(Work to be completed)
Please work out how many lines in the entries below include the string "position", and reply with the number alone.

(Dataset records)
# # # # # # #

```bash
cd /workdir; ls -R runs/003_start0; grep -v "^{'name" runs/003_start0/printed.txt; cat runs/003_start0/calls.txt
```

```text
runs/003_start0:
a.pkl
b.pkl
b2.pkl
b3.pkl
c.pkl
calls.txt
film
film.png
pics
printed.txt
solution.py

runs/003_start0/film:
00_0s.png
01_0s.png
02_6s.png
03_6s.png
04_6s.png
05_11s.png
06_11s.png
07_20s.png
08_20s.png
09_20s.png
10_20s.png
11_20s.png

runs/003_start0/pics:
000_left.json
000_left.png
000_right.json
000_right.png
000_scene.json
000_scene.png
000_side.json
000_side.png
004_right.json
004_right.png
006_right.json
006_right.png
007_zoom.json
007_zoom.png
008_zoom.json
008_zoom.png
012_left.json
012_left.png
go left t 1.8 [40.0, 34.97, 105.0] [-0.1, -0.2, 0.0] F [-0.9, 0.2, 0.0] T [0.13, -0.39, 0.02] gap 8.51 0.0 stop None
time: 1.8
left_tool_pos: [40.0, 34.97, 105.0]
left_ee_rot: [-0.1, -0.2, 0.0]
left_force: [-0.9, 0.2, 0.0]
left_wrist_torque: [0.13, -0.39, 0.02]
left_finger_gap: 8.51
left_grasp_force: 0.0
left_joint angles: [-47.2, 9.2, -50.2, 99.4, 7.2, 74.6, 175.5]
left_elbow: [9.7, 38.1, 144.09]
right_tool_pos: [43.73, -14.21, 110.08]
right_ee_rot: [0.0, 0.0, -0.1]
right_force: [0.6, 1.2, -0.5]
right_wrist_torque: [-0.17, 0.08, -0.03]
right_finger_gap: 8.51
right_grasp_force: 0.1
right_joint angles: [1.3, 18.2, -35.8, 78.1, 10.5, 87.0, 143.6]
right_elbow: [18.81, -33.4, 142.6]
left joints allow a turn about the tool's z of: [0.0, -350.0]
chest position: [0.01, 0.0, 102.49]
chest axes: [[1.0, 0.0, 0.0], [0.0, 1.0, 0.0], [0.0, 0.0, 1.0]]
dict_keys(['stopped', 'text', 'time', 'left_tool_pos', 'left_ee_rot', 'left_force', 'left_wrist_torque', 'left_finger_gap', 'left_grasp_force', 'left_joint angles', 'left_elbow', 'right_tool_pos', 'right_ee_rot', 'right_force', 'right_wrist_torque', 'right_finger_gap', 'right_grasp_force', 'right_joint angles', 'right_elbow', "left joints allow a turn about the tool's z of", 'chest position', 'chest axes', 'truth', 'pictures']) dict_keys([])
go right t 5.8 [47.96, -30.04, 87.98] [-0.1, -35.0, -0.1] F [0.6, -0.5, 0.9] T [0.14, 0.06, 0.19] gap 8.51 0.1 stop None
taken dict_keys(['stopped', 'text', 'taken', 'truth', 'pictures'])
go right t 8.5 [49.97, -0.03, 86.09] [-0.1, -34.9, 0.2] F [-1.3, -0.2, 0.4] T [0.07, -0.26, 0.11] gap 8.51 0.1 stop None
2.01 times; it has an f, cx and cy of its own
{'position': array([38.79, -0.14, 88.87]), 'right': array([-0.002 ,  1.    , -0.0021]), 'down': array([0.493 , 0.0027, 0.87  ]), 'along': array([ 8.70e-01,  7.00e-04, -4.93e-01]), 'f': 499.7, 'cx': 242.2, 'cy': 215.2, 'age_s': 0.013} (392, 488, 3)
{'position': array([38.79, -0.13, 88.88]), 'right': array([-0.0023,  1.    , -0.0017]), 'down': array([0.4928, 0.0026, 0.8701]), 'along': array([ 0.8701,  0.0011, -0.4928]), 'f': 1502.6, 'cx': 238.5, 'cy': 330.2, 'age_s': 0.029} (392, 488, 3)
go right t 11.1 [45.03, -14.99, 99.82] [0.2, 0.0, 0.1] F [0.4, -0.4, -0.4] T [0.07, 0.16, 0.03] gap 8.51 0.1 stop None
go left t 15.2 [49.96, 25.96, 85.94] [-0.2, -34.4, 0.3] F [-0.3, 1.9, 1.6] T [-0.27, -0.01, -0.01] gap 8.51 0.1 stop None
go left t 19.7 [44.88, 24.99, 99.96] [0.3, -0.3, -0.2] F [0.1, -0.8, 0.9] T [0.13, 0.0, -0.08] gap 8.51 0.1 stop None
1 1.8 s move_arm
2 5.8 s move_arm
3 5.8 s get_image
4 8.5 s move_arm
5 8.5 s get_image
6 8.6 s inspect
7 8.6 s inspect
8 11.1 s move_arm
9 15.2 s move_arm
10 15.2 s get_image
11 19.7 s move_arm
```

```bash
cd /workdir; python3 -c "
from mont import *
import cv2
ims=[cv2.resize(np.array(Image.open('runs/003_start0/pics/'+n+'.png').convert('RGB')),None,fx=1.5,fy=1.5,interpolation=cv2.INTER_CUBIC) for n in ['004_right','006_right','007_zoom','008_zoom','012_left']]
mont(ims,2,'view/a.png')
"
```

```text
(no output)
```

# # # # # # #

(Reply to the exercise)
4